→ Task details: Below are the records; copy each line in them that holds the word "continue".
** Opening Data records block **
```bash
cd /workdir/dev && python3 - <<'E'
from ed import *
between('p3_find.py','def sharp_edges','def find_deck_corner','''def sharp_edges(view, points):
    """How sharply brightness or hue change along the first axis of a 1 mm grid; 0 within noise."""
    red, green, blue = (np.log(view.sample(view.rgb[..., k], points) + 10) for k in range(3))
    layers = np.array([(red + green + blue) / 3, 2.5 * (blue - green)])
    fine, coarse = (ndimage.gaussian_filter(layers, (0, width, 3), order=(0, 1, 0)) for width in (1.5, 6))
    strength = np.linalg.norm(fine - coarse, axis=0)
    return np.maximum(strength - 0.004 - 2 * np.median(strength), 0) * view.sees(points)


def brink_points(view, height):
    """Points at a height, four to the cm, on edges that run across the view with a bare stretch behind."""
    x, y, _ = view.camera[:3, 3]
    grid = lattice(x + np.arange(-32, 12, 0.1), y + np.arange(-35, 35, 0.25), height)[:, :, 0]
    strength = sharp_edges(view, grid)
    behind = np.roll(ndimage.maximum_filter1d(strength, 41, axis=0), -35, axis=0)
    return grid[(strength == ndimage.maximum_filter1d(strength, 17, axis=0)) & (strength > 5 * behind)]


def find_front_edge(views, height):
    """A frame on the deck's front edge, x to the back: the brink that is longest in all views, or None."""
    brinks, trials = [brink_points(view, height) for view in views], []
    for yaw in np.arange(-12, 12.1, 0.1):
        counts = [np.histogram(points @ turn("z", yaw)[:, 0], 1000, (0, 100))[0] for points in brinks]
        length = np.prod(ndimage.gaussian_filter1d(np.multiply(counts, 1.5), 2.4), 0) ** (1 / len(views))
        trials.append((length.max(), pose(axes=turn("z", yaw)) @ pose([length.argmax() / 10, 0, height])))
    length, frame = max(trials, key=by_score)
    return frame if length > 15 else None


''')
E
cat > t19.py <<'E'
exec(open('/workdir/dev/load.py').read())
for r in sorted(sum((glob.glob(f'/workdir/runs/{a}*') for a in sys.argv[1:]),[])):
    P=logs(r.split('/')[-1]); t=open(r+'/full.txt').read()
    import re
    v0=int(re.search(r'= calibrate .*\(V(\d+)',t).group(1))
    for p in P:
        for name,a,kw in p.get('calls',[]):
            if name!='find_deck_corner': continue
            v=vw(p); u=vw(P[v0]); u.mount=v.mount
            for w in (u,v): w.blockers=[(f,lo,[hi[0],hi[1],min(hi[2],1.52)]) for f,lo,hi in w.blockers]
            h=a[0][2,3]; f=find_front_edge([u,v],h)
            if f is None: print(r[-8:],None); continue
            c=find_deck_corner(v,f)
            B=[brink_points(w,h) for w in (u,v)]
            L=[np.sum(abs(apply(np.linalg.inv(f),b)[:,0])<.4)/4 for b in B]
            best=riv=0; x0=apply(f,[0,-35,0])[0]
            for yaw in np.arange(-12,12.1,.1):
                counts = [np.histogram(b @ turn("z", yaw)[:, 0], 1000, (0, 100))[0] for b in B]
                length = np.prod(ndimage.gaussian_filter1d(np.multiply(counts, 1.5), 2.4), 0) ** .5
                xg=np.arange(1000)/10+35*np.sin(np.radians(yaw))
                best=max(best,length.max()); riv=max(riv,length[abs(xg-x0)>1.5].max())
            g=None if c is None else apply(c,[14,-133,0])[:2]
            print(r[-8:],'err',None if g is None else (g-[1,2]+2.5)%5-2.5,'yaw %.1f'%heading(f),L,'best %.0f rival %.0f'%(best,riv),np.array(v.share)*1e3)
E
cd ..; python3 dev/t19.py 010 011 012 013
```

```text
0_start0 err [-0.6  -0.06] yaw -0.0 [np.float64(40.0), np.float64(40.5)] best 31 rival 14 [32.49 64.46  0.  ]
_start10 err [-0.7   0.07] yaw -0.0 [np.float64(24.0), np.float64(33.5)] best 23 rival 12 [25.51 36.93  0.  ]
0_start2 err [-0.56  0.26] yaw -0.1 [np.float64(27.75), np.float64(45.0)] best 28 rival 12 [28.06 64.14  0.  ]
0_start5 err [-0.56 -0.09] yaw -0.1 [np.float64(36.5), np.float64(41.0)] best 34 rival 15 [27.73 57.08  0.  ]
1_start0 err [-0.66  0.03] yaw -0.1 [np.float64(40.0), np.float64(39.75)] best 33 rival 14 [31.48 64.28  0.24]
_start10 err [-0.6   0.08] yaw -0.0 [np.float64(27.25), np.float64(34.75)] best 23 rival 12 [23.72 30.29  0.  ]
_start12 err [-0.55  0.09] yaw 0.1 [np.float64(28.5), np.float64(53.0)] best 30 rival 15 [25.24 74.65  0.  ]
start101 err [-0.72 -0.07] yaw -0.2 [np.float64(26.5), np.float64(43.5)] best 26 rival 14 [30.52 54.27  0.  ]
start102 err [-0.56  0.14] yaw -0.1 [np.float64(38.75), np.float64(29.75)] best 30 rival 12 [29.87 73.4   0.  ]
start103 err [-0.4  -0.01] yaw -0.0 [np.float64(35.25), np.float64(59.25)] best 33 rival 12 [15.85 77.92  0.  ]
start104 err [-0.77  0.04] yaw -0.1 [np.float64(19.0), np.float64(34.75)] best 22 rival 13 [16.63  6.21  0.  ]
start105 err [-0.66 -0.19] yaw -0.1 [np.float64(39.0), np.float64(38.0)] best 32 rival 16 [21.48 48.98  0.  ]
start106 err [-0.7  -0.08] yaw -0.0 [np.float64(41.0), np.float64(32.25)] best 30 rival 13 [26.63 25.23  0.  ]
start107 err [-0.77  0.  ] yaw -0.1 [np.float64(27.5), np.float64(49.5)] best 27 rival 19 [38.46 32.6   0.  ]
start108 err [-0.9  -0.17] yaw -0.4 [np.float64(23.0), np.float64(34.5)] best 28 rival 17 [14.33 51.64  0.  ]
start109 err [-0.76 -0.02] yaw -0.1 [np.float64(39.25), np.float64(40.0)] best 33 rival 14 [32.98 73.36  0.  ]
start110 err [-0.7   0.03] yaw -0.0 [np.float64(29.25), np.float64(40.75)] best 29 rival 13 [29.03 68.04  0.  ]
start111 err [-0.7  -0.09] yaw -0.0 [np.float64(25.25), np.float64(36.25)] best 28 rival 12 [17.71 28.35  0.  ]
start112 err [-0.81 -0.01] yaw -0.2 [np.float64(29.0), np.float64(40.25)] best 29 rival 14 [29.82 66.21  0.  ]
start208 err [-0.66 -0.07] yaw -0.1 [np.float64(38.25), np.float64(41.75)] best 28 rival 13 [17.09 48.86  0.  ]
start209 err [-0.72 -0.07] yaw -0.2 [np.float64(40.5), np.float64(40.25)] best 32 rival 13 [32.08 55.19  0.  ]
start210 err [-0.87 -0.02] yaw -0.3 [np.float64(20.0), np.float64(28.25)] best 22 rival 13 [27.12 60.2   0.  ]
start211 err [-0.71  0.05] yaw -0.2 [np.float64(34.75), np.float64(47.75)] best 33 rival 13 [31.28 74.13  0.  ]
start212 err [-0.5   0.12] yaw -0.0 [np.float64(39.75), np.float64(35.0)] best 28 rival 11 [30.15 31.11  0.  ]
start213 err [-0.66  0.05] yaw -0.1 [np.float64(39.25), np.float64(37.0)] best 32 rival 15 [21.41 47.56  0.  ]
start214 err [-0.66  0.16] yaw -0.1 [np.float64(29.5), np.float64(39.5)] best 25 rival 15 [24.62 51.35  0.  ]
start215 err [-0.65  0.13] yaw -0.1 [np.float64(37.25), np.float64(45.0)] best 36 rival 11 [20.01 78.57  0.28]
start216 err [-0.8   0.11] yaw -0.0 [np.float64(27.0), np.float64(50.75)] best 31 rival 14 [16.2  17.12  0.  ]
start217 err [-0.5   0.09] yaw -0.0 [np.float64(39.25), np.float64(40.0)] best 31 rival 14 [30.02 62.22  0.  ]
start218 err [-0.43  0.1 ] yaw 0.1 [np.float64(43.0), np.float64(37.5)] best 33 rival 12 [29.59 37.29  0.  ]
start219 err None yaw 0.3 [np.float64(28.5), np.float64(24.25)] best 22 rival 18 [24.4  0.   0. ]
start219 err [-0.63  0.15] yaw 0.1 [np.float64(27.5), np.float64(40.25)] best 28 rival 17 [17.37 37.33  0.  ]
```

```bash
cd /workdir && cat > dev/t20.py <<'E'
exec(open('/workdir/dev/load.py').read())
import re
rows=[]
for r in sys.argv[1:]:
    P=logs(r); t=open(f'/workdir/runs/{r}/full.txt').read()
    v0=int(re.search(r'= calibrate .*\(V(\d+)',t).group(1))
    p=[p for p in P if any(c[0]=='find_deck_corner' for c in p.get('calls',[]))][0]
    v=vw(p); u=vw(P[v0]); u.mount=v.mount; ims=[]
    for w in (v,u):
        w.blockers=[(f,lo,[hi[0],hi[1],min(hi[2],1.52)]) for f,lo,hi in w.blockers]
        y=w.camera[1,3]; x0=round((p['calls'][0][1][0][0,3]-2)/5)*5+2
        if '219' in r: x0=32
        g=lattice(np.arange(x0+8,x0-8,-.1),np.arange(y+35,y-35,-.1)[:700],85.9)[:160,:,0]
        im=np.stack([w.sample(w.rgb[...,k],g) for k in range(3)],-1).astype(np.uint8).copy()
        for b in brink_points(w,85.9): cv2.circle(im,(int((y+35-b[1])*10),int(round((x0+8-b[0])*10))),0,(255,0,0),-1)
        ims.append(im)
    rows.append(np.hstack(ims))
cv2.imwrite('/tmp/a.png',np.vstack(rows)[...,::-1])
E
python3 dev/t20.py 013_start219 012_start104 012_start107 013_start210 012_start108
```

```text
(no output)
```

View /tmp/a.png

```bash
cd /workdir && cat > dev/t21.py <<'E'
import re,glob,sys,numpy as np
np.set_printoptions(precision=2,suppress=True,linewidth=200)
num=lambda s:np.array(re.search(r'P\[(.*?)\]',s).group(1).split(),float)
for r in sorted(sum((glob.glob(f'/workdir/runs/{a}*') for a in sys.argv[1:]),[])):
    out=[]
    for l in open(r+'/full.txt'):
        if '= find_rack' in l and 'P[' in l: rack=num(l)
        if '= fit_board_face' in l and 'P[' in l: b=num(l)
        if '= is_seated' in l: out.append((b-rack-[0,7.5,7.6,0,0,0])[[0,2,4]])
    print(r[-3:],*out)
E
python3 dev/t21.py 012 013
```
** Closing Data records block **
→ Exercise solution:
            if name!='find_deck_corner': continue
            if f is None: print(r[-8:],None); continue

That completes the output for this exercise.